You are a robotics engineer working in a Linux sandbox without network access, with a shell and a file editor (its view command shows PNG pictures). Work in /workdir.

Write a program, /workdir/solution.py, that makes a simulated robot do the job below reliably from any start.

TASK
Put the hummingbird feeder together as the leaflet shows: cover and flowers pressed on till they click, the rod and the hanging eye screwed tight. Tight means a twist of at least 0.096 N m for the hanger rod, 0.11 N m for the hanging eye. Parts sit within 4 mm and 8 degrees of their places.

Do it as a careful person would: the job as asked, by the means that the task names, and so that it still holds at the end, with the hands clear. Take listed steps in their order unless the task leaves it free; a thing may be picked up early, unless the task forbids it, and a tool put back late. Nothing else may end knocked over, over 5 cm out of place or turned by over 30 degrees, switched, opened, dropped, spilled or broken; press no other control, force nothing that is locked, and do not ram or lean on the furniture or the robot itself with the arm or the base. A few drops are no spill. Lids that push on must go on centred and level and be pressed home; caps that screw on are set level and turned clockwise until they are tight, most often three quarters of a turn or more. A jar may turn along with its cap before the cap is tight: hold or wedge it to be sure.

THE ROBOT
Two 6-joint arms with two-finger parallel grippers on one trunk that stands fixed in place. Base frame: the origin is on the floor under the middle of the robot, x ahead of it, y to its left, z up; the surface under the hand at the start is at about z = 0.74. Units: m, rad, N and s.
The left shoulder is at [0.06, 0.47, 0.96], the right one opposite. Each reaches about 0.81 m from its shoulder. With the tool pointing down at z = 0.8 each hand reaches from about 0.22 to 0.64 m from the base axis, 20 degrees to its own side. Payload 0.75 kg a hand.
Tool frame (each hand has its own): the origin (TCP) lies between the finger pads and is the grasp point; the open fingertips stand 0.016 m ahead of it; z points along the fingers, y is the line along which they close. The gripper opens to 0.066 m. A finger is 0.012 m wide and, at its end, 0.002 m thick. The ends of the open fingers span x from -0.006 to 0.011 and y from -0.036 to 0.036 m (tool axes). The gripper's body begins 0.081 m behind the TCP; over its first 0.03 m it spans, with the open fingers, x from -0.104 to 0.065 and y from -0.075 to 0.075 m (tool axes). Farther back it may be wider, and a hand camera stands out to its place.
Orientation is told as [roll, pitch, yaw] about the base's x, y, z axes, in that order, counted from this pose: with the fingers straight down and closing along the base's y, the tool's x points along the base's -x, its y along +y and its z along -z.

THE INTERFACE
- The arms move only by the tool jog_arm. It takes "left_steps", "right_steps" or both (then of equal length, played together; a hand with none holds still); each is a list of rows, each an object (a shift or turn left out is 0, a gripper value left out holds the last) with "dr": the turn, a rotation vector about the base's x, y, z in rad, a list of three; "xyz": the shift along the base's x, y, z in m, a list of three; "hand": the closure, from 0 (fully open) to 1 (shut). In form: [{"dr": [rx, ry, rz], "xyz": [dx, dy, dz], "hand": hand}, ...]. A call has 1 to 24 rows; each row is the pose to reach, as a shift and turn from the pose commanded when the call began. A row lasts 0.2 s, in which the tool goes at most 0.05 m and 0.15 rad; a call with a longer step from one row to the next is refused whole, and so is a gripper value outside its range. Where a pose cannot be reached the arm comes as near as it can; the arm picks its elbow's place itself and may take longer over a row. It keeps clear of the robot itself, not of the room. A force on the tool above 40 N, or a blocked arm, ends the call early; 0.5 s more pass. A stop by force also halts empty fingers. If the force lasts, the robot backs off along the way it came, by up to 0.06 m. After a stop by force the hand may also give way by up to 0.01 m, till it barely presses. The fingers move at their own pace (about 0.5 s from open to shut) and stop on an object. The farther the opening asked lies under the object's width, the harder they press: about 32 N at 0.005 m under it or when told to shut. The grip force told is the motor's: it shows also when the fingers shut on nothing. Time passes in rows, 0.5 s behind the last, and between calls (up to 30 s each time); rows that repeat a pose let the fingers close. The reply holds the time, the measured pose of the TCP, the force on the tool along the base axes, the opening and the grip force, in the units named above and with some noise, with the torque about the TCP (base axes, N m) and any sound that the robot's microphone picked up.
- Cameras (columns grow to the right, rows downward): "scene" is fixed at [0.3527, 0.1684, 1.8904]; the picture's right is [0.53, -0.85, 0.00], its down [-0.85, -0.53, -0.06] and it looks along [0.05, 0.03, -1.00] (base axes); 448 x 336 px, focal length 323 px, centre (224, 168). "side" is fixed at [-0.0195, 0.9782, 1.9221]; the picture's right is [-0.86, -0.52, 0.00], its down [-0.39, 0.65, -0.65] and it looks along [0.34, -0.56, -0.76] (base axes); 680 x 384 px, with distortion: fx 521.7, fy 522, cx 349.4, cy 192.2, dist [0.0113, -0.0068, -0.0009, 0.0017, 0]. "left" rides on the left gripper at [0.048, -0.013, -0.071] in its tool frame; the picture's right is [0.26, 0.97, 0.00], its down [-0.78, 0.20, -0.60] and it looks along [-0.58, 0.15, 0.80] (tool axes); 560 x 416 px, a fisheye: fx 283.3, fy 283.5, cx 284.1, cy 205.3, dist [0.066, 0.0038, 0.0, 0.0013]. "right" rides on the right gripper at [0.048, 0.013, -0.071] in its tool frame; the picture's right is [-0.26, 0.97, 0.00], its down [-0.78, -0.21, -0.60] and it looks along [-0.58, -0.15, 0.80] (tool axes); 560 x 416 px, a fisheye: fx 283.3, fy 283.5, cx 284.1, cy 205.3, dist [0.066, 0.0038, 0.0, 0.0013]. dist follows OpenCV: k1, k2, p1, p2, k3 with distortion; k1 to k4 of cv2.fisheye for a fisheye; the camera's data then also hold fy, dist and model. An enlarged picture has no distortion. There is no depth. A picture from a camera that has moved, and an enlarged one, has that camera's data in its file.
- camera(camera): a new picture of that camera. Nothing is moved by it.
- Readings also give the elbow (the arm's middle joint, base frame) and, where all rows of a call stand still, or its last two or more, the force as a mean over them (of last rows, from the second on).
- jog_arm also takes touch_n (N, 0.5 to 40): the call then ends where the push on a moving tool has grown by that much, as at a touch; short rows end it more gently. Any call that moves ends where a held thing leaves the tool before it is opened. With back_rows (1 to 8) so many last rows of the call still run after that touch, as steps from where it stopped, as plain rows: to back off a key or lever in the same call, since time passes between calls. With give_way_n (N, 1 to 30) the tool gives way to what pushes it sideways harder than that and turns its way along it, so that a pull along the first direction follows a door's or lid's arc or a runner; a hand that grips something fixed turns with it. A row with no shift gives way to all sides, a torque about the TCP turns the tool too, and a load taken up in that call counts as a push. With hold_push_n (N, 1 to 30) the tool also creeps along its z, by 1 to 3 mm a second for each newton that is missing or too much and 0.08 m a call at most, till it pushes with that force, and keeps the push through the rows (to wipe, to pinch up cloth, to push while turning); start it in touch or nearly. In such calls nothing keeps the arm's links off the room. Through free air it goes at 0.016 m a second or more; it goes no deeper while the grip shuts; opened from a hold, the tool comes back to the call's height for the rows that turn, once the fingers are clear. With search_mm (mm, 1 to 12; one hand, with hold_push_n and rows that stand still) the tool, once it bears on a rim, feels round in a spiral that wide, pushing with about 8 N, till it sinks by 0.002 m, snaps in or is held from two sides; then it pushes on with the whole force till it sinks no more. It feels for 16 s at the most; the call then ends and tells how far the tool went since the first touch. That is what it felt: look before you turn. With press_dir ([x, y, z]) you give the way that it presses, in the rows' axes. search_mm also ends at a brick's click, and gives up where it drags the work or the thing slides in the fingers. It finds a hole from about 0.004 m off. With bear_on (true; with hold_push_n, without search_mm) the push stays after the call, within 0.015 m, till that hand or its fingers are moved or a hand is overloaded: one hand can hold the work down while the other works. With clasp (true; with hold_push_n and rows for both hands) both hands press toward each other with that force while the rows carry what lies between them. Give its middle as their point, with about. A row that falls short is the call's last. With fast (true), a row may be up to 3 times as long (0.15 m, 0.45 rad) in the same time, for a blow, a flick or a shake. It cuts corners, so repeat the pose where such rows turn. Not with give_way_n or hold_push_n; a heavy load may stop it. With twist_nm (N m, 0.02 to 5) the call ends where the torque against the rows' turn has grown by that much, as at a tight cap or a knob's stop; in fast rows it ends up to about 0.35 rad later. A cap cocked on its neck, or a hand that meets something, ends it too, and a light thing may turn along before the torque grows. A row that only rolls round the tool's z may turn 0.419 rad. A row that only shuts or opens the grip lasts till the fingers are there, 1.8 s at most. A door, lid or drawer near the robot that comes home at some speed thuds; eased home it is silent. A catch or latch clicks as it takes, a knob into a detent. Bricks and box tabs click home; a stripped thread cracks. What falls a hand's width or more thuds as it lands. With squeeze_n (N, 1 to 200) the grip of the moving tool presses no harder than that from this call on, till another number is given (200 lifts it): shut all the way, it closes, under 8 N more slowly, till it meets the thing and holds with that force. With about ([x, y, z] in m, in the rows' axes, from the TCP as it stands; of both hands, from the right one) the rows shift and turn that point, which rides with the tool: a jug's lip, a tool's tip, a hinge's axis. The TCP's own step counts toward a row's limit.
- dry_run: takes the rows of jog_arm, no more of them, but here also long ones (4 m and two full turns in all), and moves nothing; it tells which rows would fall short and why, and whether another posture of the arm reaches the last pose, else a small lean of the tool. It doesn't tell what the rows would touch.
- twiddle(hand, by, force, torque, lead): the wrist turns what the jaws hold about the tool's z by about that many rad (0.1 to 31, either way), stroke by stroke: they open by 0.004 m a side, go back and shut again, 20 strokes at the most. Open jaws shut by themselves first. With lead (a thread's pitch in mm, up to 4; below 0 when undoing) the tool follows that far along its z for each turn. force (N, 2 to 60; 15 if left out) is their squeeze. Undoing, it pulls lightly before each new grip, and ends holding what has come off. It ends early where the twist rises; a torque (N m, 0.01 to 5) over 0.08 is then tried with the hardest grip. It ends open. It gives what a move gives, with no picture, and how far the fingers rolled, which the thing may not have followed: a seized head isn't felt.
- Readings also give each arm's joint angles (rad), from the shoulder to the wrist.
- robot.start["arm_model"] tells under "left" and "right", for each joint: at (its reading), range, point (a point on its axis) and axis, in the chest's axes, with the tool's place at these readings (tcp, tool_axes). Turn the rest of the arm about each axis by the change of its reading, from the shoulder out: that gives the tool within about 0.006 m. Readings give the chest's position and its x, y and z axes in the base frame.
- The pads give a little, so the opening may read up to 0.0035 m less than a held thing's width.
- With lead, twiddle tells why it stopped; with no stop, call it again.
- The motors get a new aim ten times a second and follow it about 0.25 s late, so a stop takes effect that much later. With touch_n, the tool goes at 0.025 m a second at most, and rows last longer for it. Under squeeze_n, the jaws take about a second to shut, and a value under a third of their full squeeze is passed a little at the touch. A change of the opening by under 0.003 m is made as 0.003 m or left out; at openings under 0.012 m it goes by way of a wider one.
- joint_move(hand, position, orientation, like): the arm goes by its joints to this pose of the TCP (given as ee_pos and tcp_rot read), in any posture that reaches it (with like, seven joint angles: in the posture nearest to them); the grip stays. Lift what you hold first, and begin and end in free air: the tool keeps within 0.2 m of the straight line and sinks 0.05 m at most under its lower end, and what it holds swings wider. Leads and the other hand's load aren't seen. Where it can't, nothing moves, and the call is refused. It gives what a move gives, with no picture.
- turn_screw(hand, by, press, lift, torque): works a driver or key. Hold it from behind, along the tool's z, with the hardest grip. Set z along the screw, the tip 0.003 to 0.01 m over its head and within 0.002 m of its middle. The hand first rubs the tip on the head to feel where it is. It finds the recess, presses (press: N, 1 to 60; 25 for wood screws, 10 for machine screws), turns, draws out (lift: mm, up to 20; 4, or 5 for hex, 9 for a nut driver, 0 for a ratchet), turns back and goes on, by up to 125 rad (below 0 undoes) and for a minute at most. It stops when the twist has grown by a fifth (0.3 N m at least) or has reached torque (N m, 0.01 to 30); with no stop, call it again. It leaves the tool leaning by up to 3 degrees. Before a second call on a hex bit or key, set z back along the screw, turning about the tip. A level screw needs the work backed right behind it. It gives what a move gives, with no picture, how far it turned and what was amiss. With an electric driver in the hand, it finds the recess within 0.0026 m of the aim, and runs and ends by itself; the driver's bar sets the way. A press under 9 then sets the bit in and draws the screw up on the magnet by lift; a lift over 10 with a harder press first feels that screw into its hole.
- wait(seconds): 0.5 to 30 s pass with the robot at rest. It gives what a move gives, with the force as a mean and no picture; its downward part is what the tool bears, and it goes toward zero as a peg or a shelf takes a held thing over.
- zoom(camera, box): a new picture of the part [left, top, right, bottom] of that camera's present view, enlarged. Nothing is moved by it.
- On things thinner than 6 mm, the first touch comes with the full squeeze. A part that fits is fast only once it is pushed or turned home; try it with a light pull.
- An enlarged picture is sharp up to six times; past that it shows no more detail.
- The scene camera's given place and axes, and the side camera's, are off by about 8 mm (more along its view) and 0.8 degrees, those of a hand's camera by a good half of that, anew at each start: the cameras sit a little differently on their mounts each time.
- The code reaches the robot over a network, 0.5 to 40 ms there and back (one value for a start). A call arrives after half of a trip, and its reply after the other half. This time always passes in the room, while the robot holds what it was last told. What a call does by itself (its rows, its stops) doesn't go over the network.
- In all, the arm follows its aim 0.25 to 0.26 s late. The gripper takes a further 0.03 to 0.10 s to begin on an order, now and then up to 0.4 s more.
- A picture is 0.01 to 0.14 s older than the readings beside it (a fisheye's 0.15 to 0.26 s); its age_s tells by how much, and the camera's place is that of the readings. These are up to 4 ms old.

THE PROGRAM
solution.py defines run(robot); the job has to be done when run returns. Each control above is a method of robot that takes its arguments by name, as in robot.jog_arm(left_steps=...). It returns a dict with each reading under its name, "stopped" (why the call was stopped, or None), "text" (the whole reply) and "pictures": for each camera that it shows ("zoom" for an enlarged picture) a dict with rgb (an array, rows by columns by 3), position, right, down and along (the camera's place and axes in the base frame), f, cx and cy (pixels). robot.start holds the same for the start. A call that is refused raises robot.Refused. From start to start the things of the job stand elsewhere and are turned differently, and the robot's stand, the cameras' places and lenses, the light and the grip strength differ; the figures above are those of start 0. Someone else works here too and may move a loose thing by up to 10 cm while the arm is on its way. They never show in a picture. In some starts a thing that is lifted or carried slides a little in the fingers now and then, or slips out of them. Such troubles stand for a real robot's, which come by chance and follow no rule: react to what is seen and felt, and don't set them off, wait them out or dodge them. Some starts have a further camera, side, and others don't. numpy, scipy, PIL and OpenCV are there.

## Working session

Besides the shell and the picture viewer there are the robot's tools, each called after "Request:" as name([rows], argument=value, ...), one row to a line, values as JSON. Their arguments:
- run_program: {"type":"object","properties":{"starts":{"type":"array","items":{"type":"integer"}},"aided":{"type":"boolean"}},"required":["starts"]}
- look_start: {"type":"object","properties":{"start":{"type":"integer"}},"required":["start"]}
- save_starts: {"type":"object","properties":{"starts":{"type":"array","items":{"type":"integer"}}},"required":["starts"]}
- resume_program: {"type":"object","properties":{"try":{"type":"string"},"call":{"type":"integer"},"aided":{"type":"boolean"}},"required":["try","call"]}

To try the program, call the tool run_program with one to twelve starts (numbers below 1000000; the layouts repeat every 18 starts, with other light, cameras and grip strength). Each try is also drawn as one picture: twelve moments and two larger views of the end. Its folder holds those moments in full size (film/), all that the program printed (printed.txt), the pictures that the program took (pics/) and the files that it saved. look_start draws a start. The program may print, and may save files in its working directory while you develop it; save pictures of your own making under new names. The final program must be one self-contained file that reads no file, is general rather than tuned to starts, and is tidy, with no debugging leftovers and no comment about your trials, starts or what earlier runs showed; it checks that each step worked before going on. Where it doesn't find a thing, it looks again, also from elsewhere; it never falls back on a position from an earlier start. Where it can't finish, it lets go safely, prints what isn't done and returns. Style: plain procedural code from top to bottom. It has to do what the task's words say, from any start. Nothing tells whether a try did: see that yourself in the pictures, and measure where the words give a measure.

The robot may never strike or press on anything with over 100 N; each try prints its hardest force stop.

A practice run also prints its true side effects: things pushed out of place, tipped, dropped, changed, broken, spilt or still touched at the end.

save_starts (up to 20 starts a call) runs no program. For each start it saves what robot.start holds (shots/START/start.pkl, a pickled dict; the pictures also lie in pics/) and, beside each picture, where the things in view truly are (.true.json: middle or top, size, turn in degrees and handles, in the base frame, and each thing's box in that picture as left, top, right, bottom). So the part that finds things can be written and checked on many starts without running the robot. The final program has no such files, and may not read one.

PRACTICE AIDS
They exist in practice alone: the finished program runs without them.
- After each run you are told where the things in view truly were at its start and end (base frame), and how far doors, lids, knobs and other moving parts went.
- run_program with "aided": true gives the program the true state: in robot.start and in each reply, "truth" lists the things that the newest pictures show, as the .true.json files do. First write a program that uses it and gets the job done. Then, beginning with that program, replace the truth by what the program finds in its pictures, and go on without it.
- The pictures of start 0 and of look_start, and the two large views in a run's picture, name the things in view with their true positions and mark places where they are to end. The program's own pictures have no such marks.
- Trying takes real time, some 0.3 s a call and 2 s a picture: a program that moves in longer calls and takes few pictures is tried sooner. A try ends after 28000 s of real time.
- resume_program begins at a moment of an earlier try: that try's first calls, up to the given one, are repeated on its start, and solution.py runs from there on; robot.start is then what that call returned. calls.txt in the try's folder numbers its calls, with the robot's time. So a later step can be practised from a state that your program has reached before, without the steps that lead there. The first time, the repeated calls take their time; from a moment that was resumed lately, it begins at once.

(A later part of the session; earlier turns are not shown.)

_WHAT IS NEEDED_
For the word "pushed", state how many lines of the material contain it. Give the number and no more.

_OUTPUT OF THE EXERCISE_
2